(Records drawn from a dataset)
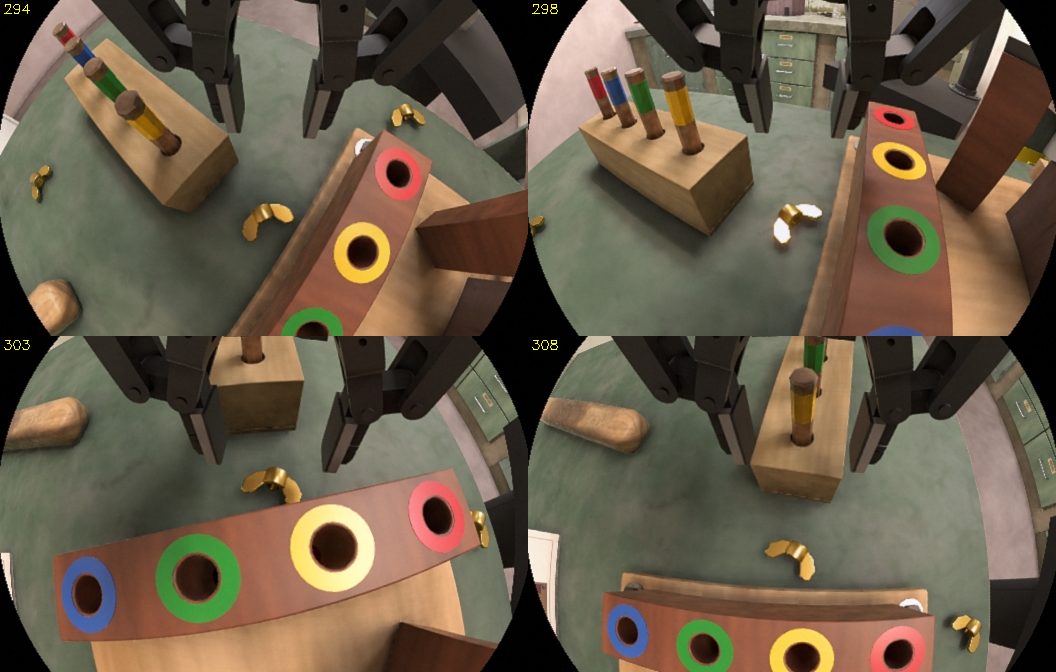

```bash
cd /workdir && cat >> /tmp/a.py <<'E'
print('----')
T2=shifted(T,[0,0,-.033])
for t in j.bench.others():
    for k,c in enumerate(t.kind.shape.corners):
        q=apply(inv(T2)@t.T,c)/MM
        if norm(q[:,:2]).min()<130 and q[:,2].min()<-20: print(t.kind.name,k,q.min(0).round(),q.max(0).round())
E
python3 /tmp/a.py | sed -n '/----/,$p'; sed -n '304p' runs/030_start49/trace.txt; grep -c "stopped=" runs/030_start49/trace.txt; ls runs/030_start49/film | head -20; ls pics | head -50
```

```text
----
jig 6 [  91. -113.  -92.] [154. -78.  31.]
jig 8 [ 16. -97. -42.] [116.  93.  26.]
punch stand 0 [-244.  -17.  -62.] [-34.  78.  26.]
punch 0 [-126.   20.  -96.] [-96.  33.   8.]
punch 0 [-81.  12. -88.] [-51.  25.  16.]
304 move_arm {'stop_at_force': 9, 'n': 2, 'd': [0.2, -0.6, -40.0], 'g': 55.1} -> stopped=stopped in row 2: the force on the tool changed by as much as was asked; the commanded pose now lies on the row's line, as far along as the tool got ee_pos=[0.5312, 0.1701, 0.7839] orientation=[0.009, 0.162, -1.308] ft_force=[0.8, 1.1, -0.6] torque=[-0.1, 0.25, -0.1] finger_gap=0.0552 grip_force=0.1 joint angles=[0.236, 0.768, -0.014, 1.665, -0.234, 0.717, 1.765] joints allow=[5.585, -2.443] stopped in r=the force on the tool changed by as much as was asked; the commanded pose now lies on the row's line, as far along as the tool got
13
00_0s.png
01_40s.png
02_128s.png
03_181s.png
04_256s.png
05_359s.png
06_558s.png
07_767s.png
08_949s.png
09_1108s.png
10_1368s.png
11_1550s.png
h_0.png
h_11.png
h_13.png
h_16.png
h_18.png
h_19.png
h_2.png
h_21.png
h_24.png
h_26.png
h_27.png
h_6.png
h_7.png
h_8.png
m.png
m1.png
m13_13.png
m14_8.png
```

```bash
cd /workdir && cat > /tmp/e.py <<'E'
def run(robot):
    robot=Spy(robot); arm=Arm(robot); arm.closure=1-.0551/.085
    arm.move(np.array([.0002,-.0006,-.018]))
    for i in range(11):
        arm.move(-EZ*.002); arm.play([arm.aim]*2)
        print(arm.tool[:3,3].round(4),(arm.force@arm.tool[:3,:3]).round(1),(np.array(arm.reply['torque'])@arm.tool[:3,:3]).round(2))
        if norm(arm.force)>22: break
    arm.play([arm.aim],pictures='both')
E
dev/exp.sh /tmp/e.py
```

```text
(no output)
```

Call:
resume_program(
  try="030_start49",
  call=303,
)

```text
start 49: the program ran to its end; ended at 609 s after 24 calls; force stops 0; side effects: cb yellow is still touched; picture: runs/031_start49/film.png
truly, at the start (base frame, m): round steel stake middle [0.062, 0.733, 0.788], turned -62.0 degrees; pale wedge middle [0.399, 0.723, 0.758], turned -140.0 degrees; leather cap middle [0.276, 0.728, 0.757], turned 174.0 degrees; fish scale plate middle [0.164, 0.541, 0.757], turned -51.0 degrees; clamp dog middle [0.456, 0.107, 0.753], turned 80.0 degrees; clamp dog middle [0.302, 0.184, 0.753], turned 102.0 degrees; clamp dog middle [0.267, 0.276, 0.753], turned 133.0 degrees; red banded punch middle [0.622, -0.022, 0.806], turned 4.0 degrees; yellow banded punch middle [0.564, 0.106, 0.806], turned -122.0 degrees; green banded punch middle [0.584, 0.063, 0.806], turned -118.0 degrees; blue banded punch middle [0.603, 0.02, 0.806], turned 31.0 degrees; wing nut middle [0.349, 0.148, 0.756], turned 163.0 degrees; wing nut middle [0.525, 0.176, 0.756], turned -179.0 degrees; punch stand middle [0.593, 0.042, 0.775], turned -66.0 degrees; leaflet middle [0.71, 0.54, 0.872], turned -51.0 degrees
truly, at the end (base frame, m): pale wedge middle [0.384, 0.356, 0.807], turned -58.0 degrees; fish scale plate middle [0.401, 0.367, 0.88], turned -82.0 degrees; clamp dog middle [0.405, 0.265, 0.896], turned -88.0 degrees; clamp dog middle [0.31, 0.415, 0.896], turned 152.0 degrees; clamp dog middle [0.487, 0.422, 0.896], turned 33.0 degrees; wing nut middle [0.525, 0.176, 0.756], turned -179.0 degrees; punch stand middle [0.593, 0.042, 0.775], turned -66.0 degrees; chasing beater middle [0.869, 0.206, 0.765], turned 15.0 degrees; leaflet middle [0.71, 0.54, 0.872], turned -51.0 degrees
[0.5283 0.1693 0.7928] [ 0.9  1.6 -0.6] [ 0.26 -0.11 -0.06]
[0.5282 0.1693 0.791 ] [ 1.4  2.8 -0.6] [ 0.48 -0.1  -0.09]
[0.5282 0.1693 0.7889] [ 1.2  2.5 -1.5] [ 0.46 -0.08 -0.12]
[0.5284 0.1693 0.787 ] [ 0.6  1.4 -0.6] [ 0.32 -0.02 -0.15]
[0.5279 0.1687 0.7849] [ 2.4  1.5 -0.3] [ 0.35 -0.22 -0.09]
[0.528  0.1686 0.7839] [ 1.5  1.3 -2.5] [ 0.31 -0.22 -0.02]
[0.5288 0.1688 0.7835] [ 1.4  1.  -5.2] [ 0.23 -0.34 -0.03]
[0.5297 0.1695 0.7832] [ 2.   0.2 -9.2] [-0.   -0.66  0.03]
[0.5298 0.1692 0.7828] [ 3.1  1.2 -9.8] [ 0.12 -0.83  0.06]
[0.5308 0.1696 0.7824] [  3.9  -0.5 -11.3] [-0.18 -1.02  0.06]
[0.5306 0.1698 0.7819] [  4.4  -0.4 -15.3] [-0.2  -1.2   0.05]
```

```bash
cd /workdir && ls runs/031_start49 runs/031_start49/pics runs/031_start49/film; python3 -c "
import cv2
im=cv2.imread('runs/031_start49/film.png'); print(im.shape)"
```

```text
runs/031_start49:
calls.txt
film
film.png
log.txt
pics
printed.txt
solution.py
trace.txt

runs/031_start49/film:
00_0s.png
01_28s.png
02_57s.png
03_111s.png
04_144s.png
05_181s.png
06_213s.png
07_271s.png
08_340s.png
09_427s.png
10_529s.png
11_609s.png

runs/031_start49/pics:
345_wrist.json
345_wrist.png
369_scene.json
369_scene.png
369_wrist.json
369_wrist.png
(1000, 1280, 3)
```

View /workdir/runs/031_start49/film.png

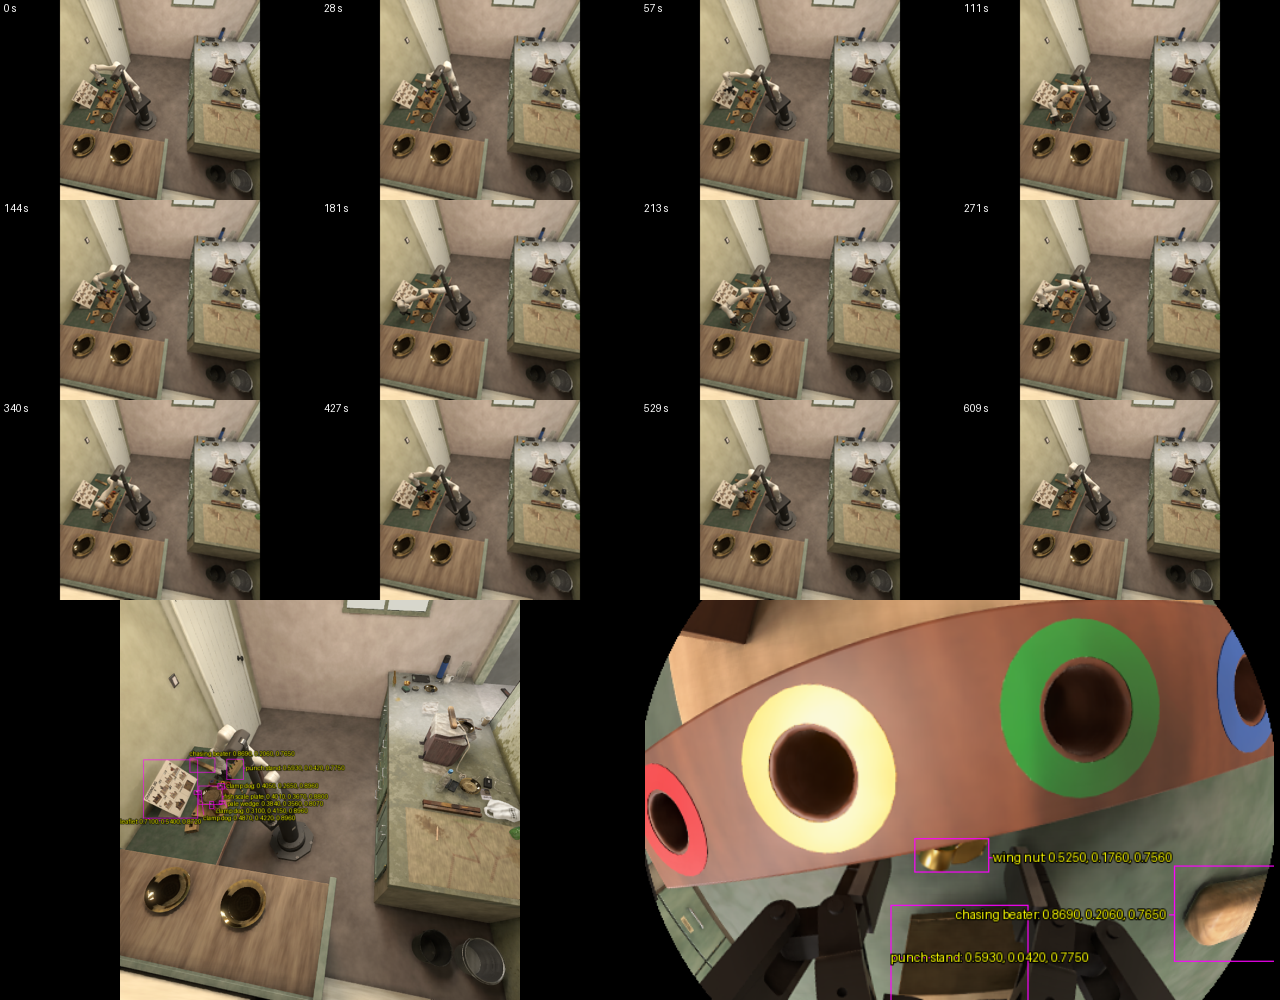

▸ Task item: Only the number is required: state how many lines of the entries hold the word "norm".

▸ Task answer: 2